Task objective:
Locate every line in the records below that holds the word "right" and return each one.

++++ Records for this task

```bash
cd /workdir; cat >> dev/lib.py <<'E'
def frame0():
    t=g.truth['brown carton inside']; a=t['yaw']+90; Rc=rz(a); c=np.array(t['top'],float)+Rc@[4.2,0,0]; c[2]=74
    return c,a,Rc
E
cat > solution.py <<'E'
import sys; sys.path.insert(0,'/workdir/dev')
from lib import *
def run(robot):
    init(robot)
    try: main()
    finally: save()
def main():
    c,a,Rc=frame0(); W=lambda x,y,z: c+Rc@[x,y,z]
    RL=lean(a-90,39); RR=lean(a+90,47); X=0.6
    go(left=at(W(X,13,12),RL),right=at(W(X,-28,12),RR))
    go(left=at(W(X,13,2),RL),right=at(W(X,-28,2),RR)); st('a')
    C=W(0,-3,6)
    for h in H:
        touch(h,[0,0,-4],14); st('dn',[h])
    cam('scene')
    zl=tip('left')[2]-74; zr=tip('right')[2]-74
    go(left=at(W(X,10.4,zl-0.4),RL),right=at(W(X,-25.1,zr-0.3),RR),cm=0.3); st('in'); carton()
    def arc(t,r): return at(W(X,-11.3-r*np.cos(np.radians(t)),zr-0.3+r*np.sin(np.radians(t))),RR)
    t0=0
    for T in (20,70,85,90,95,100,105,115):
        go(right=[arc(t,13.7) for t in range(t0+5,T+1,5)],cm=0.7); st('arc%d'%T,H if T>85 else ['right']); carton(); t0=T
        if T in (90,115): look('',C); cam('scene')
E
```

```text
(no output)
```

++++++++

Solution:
    go(left=at(W(X,13,12),RL),right=at(W(X,-28,12),RR))
    go(left=at(W(X,13,2),RL),right=at(W(X,-28,2),RR)); st('a')
    zl=tip('left')[2]-74; zr=tip('right')[2]-74
    go(left=at(W(X,10.4,zl-0.4),RL),right=at(W(X,-25.1,zr-0.3),RR),cm=0.3); st('in'); carton()
        go(right=[arc(t,13.7) for t in range(t0+5,T+1,5)],cm=0.7); st('arc%d'%T,H if T>85 else ['right']); carton(); t0=T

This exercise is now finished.